Carlos Acosta, lo busco y busco el grupo con el que andas para que
los llevemos a comer.
Ya casi se retiran. Hasta donde están
no se entiende lo que dicen los oradores. Incluso a unas siete filas
de la gente ya no se percibe nada. De modo que a lo lejos pareciera
que se trata de dos actividades diferentes. Los que hablan en el
micrófono, exaltando la labor de un gobierno que tiene vejez
prematura y los que tratan de sacar los problemas de organización.
Dónde darles de comer a los que trajeron, cómo regresarlos a sus
lugares. Y los que tomaron el viaje como una oportunidad de
esparcimiento.
–Que aguantemos –le dicen a Juan
Miguel Castillo sus colegas.
–Pues aguantamos –dice. La sonrisa
siempre dibujada en la cara.
Terminado el acto protocolario los dos
normalistas que aguantaron hasta el final siguieron tirados en el
cemento. Una señora, empleada del gobierno vio que los reporteros
los rodeaban y empezó a hablar.
–Pobres muchachos, cómo los
utilizan. Sus padres no deberían permitir esto. Y mientras sus
líderes reciben dinero ellos aquí tirados, dando lástima.
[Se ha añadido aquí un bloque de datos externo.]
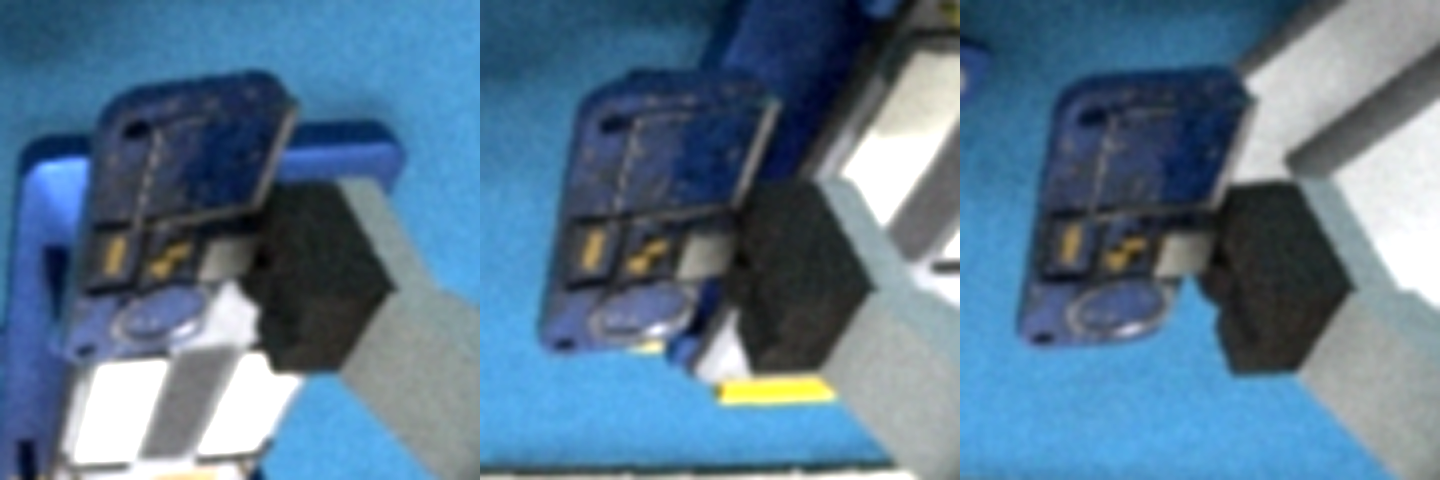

–Y usted quién es –le preguntaron.
–Soy ciudadana, soy de la sociedad
civil y me estoy manifestando en contra de éstos y en favor de Ángel
Aguirre Rivero –dijo y no dio oportunidad a más preguntas.
Otro hombre joven, con gorro para
menguar el frío, facciones blancas, llevó más lejos su
intolerancia.
–Y estos hijos de su puta madre qué
se creen –dijo y amagó con patearlos. Tuvo que intervenir un
reportero para que la agresión no llegara a más. Luego se supo, era
el hermano de Mauricio Leyva Castrejón, uno de los oradores del
mitin por la paz y en apoyo a Aguirre que se llevó a cabo el jueves
5.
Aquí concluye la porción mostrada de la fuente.